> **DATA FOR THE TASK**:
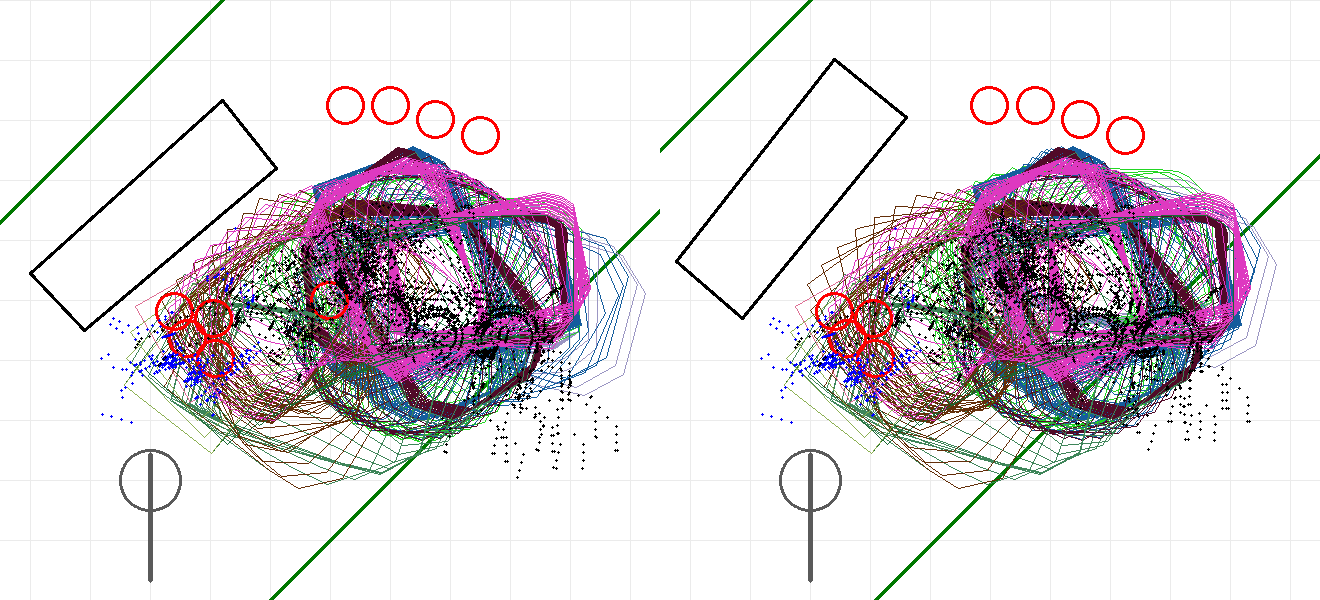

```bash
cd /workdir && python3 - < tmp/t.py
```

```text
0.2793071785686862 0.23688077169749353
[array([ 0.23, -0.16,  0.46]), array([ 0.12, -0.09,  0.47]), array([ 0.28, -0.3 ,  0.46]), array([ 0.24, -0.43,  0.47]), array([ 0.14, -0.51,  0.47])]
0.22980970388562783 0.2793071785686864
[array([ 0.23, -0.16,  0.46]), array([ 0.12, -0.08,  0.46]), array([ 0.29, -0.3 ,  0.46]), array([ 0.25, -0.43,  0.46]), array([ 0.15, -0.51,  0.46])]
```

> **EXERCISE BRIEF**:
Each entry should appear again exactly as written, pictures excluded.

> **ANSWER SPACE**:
```bash
cd /workdir && python3 - < tmp/t.py
```

```text
0.2793071785686862 0.23688077169749353
[array([ 0.23, -0.16,  0.46]), array([ 0.12, -0.09,  0.47]), array([ 0.28, -0.3 ,  0.46]), array([ 0.24, -0.43,  0.47]), array([ 0.14, -0.51,  0.47])]
0.22980970388562783 0.2793071785686864
[array([ 0.23, -0.16,  0.46]), array([ 0.12, -0.08,  0.46]), array([ 0.29, -0.3 ,  0.46]), array([ 0.25, -0.43,  0.46]), array([ 0.15, -0.51,  0.46])]
```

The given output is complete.